Now, thanks to the Twilight franchise we also know that Vampires apparently roll in glitter*. So this seemed like a reasonable time to address some other, lesser known stereotypes about the living-limited.
*Which, since glitter is what unicorns bleed, kind of makes sense. At least, as much as anything in that franchise.
1: Vampires all know a lot of guys named Al.
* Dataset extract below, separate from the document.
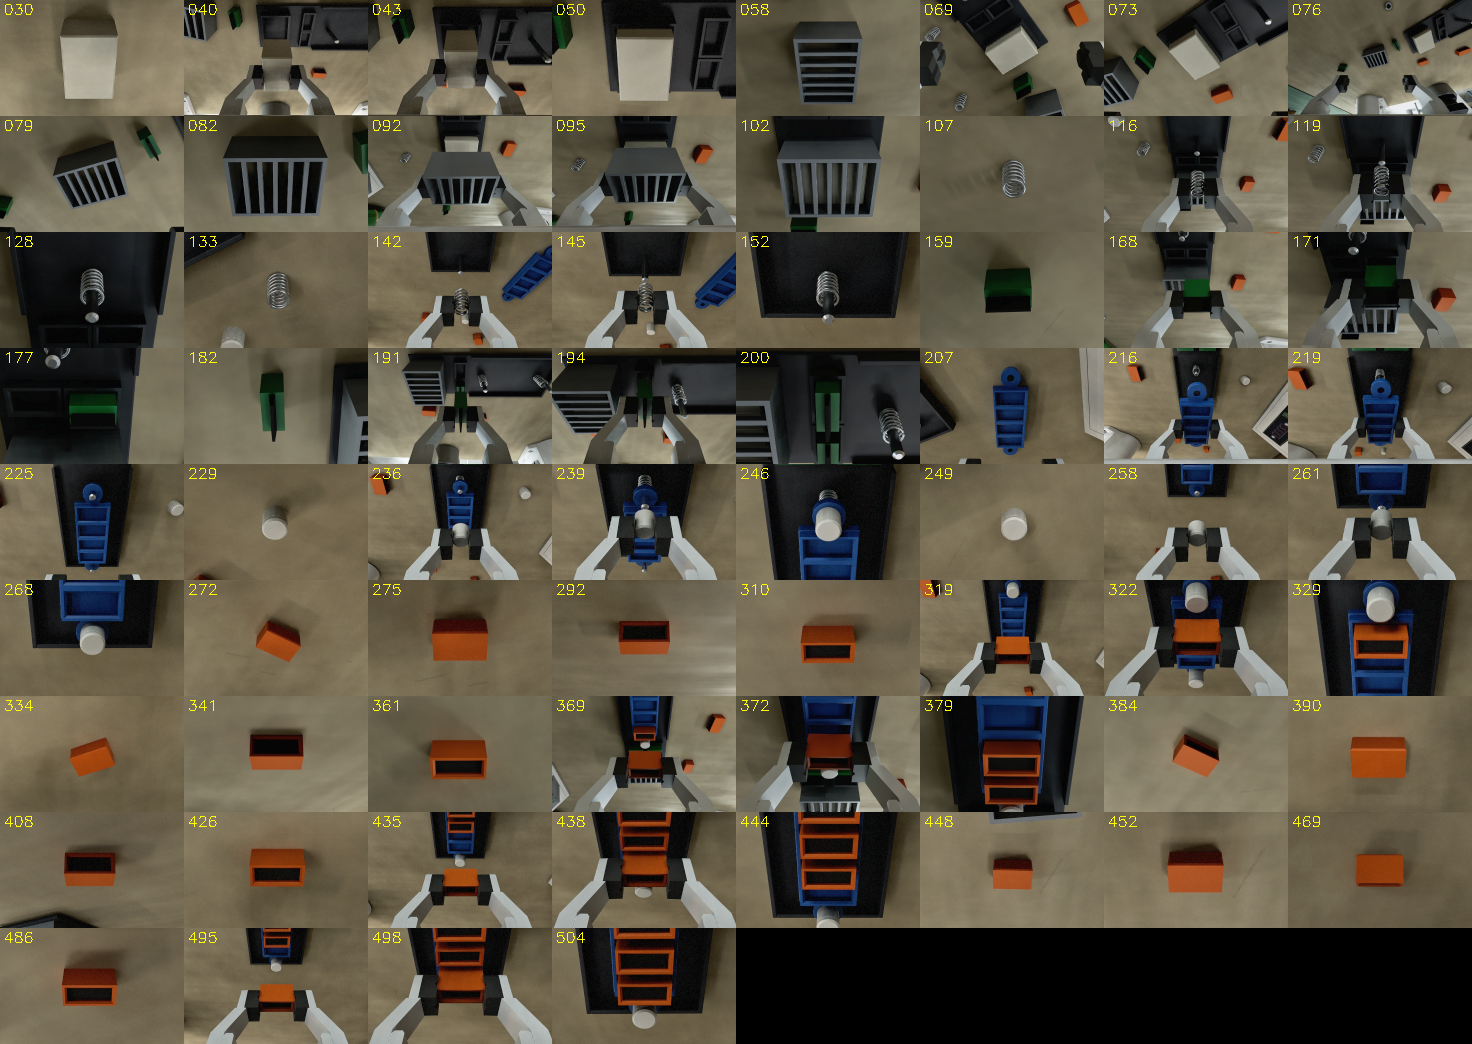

- OK, it's true that the stats kind of back this one up. I mean, Minnesota Senator Al Franken alone has about 1 hundred Vampire contacts in his Outlook folder. But in his defense, as a US Senator he's supposed to work with lawmakers on the other side of the aisle, so you can't really blame him.
Validity rating - 6/10
2: Vampires are all bad at math
- Hey, we were all thinking it. I mean, my pal Ernie the Flayer knows almost nothing about quadratic equations. Nothing.
Validity rating - 9/10
3: Vampires are all members of Zydeco bands
-This one probably stems from the heavy vampire population in and around Louisiana. But honestly. This is just small mindedness. I know many vampires, and only a few of them are in Zydeco bands. Like, 7 of them at most.
Validity rating - 2/10
4: Vampires are a literary metaphor for the aristocracy living entirely on the work of the common people and giving nothing back to society.
-That's just crazy talk. They're clearly a visual metaphor for 'Things Teenage girls think are sexy'. Honestly, do a little research.
Validity rating - 0/10
5: Vampires are lazy and just sneaking into this country illegally to steal our jobs, despite the inherent contradiction between those two things.
- Don't be stupid. That's Chupacabras.